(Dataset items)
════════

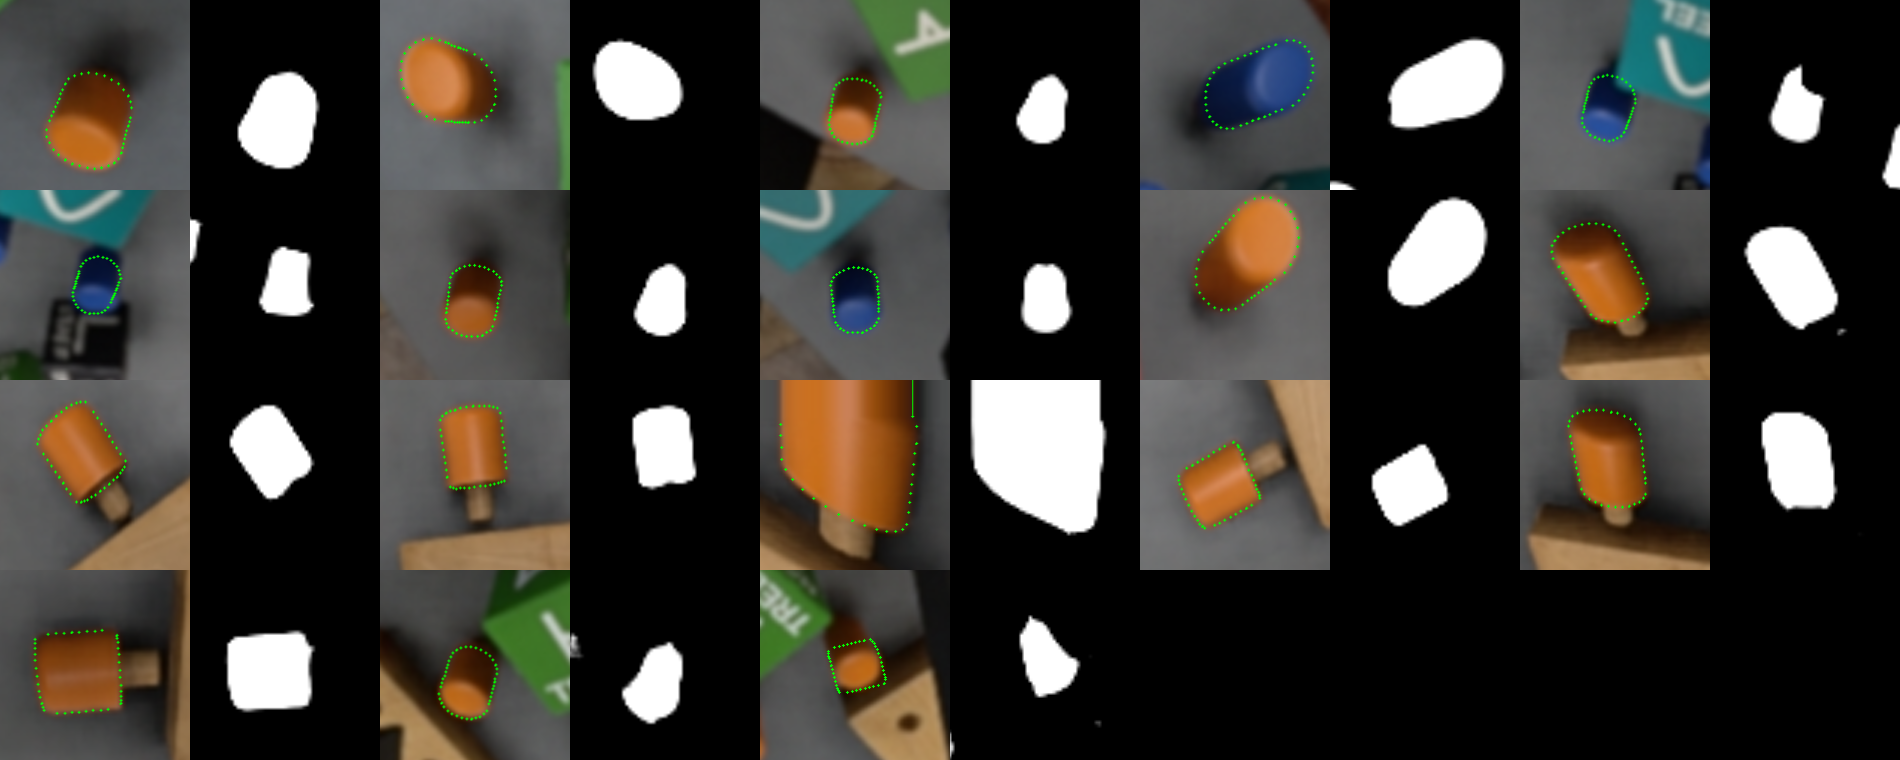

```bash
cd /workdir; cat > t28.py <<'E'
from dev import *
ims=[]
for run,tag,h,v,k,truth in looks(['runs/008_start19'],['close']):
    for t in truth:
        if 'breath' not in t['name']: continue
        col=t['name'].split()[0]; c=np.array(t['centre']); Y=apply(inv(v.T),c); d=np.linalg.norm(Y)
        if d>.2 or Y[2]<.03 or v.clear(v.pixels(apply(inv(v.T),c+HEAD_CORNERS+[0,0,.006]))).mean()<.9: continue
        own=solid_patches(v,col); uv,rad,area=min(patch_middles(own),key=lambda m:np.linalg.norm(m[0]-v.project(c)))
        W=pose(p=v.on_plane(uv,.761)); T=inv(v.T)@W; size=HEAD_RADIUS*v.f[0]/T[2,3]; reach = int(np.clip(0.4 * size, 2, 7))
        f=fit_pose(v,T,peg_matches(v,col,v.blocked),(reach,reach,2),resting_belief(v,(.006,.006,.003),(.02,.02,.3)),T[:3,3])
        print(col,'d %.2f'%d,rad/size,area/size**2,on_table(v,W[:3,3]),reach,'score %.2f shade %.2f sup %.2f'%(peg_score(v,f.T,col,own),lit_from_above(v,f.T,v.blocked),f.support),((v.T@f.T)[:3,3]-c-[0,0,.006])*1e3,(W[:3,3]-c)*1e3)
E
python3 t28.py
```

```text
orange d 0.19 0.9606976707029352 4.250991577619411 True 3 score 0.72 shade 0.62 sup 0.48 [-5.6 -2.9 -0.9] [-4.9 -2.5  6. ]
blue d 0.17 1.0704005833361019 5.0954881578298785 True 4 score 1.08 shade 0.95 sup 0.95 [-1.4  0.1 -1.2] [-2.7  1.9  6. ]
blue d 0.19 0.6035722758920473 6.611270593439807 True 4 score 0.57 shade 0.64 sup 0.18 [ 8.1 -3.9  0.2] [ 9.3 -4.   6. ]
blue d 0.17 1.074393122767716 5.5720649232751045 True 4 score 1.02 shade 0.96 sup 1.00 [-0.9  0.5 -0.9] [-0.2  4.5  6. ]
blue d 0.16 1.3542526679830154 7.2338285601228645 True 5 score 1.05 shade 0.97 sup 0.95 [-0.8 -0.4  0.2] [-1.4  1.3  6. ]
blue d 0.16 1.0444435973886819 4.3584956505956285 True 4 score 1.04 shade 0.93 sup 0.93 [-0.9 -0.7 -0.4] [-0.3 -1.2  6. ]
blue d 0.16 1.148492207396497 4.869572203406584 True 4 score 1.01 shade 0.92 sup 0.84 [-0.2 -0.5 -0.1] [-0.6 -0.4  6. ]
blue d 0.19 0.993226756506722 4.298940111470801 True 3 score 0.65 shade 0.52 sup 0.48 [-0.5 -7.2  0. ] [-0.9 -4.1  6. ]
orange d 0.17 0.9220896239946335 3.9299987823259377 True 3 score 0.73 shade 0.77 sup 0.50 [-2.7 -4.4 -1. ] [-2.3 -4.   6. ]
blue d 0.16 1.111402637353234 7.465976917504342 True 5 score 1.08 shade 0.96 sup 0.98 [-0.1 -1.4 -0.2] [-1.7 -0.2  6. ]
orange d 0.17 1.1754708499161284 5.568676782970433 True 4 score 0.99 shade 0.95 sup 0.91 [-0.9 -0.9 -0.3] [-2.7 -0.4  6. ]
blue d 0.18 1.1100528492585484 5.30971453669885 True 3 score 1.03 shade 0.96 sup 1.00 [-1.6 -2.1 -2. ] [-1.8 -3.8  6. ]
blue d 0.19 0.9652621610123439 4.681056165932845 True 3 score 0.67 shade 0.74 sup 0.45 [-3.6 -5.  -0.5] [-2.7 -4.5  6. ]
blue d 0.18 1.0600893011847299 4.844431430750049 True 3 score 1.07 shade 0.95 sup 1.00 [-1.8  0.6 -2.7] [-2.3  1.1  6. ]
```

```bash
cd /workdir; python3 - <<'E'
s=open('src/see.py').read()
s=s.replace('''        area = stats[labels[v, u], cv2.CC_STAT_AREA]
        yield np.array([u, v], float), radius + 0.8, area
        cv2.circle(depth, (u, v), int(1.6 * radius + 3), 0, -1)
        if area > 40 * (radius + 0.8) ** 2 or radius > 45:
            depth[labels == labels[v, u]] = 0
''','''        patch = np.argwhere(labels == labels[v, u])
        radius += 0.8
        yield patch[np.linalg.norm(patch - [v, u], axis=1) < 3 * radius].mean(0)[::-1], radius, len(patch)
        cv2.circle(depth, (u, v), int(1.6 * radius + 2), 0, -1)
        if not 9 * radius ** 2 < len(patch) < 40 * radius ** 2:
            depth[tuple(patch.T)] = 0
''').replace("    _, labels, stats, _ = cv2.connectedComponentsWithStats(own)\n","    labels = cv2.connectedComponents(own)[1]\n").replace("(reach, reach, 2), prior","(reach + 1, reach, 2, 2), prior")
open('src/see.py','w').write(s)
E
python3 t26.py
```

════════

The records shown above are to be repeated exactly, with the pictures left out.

```bash
cd /workdir; cat > t28.py <<'E'
from dev import *
ims=[]
for run,tag,h,v,k,truth in looks(['runs/008_start19'],['close']):
    for t in truth:
        if 'breath' not in t['name']: continue
        col=t['name'].split()[0]; c=np.array(t['centre']); Y=apply(inv(v.T),c); d=np.linalg.norm(Y)
        if d>.2 or Y[2]<.03 or v.clear(v.pixels(apply(inv(v.T),c+HEAD_CORNERS+[0,0,.006]))).mean()<.9: continue
        own=solid_patches(v,col); uv,rad,area=min(patch_middles(own),key=lambda m:np.linalg.norm(m[0]-v.project(c)))
        W=pose(p=v.on_plane(uv,.761)); T=inv(v.T)@W; size=HEAD_RADIUS*v.f[0]/T[2,3]; reach = int(np.clip(0.4 * size, 2, 7))
        f=fit_pose(v,T,peg_matches(v,col,v.blocked),(reach,reach,2),resting_belief(v,(.006,.006,.003),(.02,.02,.3)),T[:3,3])
        print(col,'d %.2f'%d,rad/size,area/size**2,on_table(v,W[:3,3]),reach,'score %.2f shade %.2f sup %.2f'%(peg_score(v,f.T,col,own),lit_from_above(v,f.T,v.blocked),f.support),((v.T@f.T)[:3,3]-c-[0,0,.006])*1e3,(W[:3,3]-c)*1e3)
E
python3 t28.py
```

```text
orange d 0.19 0.9606976707029352 4.250991577619411 True 3 score 0.72 shade 0.62 sup 0.48 [-5.6 -2.9 -0.9] [-4.9 -2.5  6. ]
blue d 0.17 1.0704005833361019 5.0954881578298785 True 4 score 1.08 shade 0.95 sup 0.95 [-1.4  0.1 -1.2] [-2.7  1.9  6. ]
blue d 0.19 0.6035722758920473 6.611270593439807 True 4 score 0.57 shade 0.64 sup 0.18 [ 8.1 -3.9  0.2] [ 9.3 -4.   6. ]
blue d 0.17 1.074393122767716 5.5720649232751045 True 4 score 1.02 shade 0.96 sup 1.00 [-0.9  0.5 -0.9] [-0.2  4.5  6. ]
blue d 0.16 1.3542526679830154 7.2338285601228645 True 5 score 1.05 shade 0.97 sup 0.95 [-0.8 -0.4  0.2] [-1.4  1.3  6. ]
blue d 0.16 1.0444435973886819 4.3584956505956285 True 4 score 1.04 shade 0.93 sup 0.93 [-0.9 -0.7 -0.4] [-0.3 -1.2  6. ]
blue d 0.16 1.148492207396497 4.869572203406584 True 4 score 1.01 shade 0.92 sup 0.84 [-0.2 -0.5 -0.1] [-0.6 -0.4  6. ]
blue d 0.19 0.993226756506722 4.298940111470801 True 3 score 0.65 shade 0.52 sup 0.48 [-0.5 -7.2  0. ] [-0.9 -4.1  6. ]
orange d 0.17 0.9220896239946335 3.9299987823259377 True 3 score 0.73 shade 0.77 sup 0.50 [-2.7 -4.4 -1. ] [-2.3 -4.   6. ]
blue d 0.16 1.111402637353234 7.465976917504342 True 5 score 1.08 shade 0.96 sup 0.98 [-0.1 -1.4 -0.2] [-1.7 -0.2  6. ]
orange d 0.17 1.1754708499161284 5.568676782970433 True 4 score 0.99 shade 0.95 sup 0.91 [-0.9 -0.9 -0.3] [-2.7 -0.4  6. ]
blue d 0.18 1.1100528492585484 5.30971453669885 True 3 score 1.03 shade 0.96 sup 1.00 [-1.6 -2.1 -2. ] [-1.8 -3.8  6. ]
blue d 0.19 0.9652621610123439 4.681056165932845 True 3 score 0.67 shade 0.74 sup 0.45 [-3.6 -5.  -0.5] [-2.7 -4.5  6. ]
blue d 0.18 1.0600893011847299 4.844431430750049 True 3 score 1.07 shade 0.95 sup 1.00 [-1.8  0.6 -2.7] [-2.3  1.1  6. ]
```

```bash
cd /workdir; python3 - <<'E'
s=open('src/see.py').read()
s=s.replace('''        area = stats[labels[v, u], cv2.CC_STAT_AREA]
        yield np.array([u, v], float), radius + 0.8, area
        cv2.circle(depth, (u, v), int(1.6 * radius + 3), 0, -1)
        if area > 40 * (radius + 0.8) ** 2 or radius > 45:
            depth[labels == labels[v, u]] = 0
''','''        patch = np.argwhere(labels == labels[v, u])
        radius += 0.8
        yield patch[np.linalg.norm(patch - [v, u], axis=1) < 3 * radius].mean(0)[::-1], radius, len(patch)
        cv2.circle(depth, (u, v), int(1.6 * radius + 2), 0, -1)
        if not 9 * radius ** 2 < len(patch) < 40 * radius ** 2:
            depth[tuple(patch.T)] = 0
''').replace("    _, labels, stats, _ = cv2.connectedComponentsWithStats(own)\n","    labels = cv2.connectedComponents(own)[1]\n").replace("(reach, reach, 2), prior","(reach + 1, reach, 2, 2), prior")
open('src/see.py','w').write(s)
E
python3 t26.py
```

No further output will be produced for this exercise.